Roger Ebert vs. The Texas Chainsaw Massacre
Roger Ebert’s Texas Chainsaw review is a perfect snapshot of his uneasy relationship with horror. Watching Tobe Hooper’s low-budget 1974 shocker, he was both repelled and impressed. He grouped it with Night of the Living Dead and Last House on the Left as horror and exploitation films that were “really a lot better than the genre requires,” yet he warned that you might not actually enjoy seeing it. Ebert admired the grimy realism, calling Leatherface’s home “a masterpiece of set decoration and the creation of mood,” and he granted the film “grudging admiration” for its technical craft and brutal effectiveness. At the same time, he labelled it “a grisly little item,” “violent and gruesome and blood-soaked,” and questioned its purpose beyond “the creation of disgust and fright.” His conflicted response captures how provocative horror can force critics to wrestle with where artistry ends and outright sadism begins.
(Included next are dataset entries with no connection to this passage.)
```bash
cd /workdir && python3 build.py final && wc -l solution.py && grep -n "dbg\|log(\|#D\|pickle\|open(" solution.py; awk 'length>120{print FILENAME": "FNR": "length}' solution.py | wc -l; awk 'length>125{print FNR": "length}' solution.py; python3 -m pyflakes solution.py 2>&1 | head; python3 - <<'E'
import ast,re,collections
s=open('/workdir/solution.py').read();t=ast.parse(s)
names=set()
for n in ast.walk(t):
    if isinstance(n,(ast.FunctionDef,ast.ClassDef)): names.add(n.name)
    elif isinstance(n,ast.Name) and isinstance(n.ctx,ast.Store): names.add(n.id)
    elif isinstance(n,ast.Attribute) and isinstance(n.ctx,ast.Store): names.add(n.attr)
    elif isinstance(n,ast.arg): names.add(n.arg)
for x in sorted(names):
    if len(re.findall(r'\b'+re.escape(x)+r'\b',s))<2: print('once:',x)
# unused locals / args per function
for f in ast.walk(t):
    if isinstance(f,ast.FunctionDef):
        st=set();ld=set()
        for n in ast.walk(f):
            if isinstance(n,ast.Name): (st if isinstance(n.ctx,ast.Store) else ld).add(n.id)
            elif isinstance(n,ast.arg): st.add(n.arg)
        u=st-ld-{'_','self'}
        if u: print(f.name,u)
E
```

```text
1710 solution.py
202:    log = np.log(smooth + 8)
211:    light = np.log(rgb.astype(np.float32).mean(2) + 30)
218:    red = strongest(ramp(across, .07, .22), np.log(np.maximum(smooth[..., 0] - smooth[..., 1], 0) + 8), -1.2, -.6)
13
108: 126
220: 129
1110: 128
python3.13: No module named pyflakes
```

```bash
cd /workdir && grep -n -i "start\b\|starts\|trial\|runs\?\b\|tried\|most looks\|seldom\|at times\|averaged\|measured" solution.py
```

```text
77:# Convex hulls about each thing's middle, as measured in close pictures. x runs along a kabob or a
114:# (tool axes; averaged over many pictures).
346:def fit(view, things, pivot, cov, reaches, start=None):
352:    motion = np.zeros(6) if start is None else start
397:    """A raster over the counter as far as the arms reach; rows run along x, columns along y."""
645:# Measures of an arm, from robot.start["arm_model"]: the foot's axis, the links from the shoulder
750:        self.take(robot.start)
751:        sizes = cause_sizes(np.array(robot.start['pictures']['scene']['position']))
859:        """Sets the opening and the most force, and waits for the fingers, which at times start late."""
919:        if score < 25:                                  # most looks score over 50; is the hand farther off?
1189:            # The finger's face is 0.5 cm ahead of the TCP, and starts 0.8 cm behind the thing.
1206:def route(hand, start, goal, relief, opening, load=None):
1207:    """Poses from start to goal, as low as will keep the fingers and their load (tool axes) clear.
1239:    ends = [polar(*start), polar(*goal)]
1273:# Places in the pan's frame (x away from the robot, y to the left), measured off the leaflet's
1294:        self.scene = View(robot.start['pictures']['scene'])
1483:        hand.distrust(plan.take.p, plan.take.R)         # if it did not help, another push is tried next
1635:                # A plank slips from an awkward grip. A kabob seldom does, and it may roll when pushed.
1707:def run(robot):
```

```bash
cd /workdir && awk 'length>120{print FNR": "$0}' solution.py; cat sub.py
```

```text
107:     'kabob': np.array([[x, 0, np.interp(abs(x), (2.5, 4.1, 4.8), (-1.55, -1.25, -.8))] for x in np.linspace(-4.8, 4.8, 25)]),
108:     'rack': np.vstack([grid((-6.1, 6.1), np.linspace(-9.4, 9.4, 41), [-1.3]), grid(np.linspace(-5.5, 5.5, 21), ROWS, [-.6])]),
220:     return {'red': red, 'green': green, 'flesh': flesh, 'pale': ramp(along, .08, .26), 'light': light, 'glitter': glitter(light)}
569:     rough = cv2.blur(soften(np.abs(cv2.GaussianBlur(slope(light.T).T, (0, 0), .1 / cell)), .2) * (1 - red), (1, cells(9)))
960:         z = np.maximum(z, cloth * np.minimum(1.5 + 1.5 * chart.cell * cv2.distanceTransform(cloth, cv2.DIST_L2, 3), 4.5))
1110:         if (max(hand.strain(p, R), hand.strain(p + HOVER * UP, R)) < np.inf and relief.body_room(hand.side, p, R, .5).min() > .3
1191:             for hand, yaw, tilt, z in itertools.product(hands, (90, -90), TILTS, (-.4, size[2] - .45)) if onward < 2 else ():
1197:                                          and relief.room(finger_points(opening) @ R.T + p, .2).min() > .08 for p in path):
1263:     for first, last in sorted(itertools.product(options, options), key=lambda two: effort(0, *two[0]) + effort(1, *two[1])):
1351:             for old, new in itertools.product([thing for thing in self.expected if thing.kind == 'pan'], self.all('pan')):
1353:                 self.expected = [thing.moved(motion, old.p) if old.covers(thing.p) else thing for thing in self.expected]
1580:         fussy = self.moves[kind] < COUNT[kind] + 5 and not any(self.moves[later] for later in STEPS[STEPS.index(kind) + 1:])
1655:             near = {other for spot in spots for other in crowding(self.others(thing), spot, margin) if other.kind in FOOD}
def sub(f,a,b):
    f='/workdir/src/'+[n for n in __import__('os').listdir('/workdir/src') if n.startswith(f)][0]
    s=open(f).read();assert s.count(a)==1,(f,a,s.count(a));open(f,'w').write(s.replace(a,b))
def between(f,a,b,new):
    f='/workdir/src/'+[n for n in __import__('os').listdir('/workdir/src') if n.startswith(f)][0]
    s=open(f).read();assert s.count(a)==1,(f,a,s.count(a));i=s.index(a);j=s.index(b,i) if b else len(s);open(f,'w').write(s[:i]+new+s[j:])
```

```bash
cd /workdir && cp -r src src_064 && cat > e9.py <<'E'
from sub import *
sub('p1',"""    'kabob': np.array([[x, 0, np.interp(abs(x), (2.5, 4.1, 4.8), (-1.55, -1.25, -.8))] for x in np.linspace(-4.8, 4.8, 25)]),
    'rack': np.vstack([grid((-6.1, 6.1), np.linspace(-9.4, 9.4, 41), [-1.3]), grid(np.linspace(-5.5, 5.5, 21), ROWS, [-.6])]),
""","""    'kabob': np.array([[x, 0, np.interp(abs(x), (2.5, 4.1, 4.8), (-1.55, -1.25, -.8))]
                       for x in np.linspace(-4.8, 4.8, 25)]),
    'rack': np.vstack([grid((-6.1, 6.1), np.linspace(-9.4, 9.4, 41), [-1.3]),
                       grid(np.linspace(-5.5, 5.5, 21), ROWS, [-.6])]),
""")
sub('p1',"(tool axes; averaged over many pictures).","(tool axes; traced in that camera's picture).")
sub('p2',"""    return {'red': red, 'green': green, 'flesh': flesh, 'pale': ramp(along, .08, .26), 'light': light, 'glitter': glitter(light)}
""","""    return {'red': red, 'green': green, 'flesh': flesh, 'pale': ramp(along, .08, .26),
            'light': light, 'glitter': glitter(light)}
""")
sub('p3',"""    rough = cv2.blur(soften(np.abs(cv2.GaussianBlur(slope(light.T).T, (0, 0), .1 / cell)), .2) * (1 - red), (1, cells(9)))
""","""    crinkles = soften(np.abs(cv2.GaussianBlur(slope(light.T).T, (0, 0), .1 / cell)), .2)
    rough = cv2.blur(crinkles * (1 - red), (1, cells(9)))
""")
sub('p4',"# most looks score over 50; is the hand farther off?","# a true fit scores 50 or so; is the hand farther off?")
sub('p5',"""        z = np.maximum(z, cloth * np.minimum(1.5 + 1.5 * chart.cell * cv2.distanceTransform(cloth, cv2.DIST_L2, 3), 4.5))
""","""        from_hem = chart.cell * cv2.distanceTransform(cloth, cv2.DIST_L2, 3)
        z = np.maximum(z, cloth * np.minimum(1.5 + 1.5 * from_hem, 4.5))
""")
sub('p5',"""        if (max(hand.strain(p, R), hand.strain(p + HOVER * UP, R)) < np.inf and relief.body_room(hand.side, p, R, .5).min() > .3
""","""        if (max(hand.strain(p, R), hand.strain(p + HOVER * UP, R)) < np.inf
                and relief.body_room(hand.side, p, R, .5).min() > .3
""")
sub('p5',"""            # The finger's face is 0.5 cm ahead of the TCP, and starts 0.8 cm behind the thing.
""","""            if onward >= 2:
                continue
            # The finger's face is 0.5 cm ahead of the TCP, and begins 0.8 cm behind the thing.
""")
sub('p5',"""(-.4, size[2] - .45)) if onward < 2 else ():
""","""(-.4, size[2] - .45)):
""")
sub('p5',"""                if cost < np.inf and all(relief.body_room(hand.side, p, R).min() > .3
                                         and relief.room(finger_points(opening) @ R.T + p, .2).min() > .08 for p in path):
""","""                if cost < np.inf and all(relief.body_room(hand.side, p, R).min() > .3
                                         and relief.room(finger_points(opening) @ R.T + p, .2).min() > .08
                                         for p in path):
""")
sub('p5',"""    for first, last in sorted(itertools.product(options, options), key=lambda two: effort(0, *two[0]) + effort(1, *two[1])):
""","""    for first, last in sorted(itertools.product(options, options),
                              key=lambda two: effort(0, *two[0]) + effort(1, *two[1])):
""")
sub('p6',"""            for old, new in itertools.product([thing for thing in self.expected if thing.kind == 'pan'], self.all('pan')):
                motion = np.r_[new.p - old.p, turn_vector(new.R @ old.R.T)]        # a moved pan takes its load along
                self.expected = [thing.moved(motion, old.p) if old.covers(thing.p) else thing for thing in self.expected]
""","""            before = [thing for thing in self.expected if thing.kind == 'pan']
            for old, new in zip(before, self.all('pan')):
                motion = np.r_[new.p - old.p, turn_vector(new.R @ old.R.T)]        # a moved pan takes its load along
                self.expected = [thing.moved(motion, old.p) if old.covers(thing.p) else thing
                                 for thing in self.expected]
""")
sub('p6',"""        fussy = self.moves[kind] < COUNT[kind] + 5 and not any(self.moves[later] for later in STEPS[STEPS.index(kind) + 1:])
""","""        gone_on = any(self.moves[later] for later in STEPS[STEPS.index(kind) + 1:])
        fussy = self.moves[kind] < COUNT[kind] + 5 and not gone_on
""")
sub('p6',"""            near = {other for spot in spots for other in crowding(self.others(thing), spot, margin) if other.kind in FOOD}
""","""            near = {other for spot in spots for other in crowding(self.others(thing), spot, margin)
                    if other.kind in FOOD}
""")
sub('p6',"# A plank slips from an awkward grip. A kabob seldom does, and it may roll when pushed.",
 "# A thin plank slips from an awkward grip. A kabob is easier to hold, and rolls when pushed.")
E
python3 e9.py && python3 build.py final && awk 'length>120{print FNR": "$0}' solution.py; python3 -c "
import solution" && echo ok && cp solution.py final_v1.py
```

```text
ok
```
The Exorcist: The ‘Most Universally Beloved’ 1973 Horror
If Texas Chainsaw was the nasty outsider, the beloved 1973 horror crowned “most universally beloved horror movie of all time” is The Exorcist. Since its release, William Friedkin’s adaptation of William Peter Blatty’s novel has terrified audiences with the story of Regan, a possessed child whose ordeal mixes Catholic ritual, family drama, and cold medical realism. Recently, Collider ranked it at the top of their horror list, ahead of titles like The Thing, The Shining, and Halloween, highlighting its enduring status as a prestige horror landmark. Director Friedkin once argued that the film’s reputation for being terrifying “preset” viewers’ minds to be frightened, turning the cinema into a “safe darkness” where you can experience something horrifying and still walk out unharmed afterwards. While Ebert’s specific comments on this title are not cited here, The Exorcist represents the kind of serious, carefully crafted horror that critics were more willing to treat as legitimate cinema.
Why Hitchcock Was Ebert’s Gold Standard for Suspense
To understand Roger Ebert horror opinions, you have to look at the director he admired most: Alfred Hitchcock. Ebert once picked Hitchcock’s Notorious as one of the ten greatest films ever made and praised Hitchcock as a filmmaker whose work “does not date, that fascinate and amuse, that everybody enjoys, and that shout out in every frame that they are by Hitchcock.” He considered Hitchcock “the most complete director,” someone who made “pure movies” by blending visual invention, narrative clarity, and emotional precision. Films like Psycho, with its iconic shower scene and Bernard Herrmann’s screeching score, or the experimental long takes of Rope and the voyeuristic structure of Rear Window, defined for Ebert what suspense cinema could be. Measured against this benchmark, it is easier to see why rougher, grimier titles such as The Texas Chainsaw Massacre felt, to him, like powerful but troubling outliers rather than fully rounded classics.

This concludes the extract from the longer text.